Let $(p_1,q_1),\dots,(p_5,q_5)$ be your 5 points. Consider the following linear equations in the variables $a,b,c,d,e,f$: $ax^2+bxy+cy^2+dx+ey+f=0$, $ap_1^2+bp_1q_1+cq_1^2+dp_1+eq_1+f = 0$,...,$ap_5^2+bp_5q_5+cq_5^2+dp_5+eq_5+f = 0$. Note that we're treating $x^2, xy,y^2,x,y,1$ as coefficients in the first equation. Similarly, $p_i^2,p_iq_i, q_i^2, p_i,q_i,1$ are coefficients in the remaining 5 equations.

Since all 5 points lie on the same ellipse, the above linear equations must have common solution. From this, we see that the equation of the ellipse is given by setting the determinant of the matrix of coefficients of the above 6 equations to $0$.

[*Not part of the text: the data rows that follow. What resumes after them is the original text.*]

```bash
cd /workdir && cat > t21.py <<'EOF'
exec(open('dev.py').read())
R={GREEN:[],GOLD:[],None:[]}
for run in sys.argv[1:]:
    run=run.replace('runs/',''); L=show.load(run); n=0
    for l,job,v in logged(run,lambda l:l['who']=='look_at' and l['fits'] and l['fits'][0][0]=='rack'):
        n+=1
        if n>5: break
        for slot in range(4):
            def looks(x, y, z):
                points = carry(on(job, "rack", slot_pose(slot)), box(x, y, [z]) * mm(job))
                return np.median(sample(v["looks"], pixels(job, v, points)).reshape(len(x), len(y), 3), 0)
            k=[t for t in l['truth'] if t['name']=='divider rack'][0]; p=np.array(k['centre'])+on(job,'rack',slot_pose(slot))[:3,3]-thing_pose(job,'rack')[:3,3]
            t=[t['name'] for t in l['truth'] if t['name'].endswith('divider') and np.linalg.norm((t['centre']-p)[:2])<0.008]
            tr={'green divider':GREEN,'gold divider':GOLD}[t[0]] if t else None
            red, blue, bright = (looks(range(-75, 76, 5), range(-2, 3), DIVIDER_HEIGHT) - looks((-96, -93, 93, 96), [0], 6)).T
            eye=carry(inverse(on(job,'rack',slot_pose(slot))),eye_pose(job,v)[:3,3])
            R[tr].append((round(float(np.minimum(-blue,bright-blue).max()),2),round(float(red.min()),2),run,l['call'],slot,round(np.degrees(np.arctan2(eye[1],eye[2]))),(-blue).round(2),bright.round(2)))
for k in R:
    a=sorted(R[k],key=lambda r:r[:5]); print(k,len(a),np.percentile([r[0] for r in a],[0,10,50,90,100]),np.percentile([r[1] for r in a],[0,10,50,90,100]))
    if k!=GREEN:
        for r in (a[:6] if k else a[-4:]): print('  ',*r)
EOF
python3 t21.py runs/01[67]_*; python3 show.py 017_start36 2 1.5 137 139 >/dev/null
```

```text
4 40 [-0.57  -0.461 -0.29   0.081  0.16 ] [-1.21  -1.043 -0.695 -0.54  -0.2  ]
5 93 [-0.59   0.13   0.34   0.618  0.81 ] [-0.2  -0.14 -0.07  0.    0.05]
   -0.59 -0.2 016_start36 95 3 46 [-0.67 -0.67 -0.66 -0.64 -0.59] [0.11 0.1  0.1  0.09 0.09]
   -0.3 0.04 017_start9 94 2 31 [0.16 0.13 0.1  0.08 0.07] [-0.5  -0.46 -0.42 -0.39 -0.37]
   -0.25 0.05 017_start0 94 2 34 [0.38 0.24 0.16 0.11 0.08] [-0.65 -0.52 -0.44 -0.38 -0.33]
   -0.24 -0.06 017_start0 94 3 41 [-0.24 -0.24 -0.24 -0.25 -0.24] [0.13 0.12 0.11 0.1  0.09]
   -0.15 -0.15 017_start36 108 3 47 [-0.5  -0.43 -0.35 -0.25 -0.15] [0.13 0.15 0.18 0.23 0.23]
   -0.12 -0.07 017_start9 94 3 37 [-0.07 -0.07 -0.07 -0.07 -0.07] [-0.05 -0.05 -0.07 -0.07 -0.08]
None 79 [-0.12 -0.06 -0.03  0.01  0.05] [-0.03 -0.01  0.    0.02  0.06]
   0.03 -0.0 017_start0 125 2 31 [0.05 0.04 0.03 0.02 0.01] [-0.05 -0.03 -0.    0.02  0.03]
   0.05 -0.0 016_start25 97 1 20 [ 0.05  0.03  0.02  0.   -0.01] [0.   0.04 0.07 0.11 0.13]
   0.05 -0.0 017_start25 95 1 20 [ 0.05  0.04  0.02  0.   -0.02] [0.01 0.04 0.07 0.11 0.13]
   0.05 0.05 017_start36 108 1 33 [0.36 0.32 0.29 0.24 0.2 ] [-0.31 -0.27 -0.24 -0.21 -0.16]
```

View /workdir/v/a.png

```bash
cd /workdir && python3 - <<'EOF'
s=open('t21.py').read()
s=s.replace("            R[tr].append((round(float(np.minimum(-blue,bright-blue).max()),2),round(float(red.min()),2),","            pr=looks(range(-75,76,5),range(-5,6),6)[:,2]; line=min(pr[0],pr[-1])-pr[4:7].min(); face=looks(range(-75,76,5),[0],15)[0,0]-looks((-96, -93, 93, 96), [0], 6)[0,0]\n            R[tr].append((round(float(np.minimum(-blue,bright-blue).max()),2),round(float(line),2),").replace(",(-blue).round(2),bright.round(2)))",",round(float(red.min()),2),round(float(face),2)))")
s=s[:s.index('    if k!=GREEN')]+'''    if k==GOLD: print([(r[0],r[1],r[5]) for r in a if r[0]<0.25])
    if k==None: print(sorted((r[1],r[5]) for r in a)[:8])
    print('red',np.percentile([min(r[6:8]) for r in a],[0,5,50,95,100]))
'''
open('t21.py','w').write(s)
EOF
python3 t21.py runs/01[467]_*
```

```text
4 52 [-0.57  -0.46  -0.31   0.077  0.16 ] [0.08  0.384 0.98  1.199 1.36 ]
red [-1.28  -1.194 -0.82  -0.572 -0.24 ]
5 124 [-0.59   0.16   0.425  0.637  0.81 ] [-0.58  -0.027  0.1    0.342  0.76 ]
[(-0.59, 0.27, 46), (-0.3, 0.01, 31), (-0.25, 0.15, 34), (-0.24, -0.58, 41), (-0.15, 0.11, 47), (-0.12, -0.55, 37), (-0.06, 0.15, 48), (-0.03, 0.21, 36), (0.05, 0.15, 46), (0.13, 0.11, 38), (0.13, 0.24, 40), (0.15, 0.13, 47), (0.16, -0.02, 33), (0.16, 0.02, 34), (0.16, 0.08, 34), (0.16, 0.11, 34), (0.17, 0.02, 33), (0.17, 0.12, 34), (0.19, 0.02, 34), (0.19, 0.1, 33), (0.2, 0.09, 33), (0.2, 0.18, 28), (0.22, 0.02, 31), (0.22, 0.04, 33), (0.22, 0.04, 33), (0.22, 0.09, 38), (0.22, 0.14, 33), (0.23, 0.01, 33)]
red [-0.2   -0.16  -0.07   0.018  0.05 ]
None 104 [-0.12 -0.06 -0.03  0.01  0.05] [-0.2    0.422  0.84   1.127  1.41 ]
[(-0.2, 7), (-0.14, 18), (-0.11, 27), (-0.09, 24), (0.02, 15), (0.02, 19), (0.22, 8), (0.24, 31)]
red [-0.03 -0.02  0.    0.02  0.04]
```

• I don't get it. I have five linear equations using the five points. What do I have to do with the sixth equation? And what should I do with the determinant containing the values x and y? – tangens Jul 1 '12 at 14:37
• The 6th equation is also linear when you treat the monomials in $x$ and $y$ as the coefficients. Take the determinant of the matrix (see GEdgar's answer below) and set it equal to zero. This should give you an equation in $x$ and $y$. This is the equation of your ellipse. You can then rearrange it to put it in any form that you like. – jrajchgot Jul 1 '12 at 18:11

What jrajchgot said, but written as a determinant... The conic section passing through the five points $(p_1,q_1),\dots,(p_5,q_5)$ has equation $ax^2+bxy+cy^2+dx+ey+f=0$ which may be written as the determinant equation $$\left|\begin{array} &x^2 & xy & y^2 & x & y & 1 \\ p_1^2 & p_1q_1 & q_1^2 & p_1 & q_1 & 1 \\ p_2^2 & p_2q_2 & q_2^2 & p_2 & q_2 & 1 \\ p_3^2 & p_3q_3 & q_3^2 & p_3 & q_3 & 1 \\ p_4^2 & p_4q_4 & q_4^2 & p_4 & q_4 & 1 \\ p_5^2 & p_5q_5 & q_5^2 & p_5 & q_5 & 1 \end{array}\right| = 0$$

What about using the DLT : http://en.wikipedia.org/wiki/Direct_linear_transformation ?

The solution is the null-space of the matrix

$$\left(\begin{array} & p_1^2 & p_1q_1 & q_1^2 & p_1 & q_1 & 1 \\ p_2^2 & p_2q_2 & q_2^2 & p_2 & q_2 & 1 \\ p_3^2 & p_3q_3 & q_3^2 & p_3 & q_3 & 1 \\ p_4^2 & p_4q_4 & q_4^2 & p_4 & q_4 & 1 \\ p_5^2 & p_5q_5 & q_5^2 & p_5 & q_5 & 1 \end{array}\right)$$

which can be found using SVD decomposition.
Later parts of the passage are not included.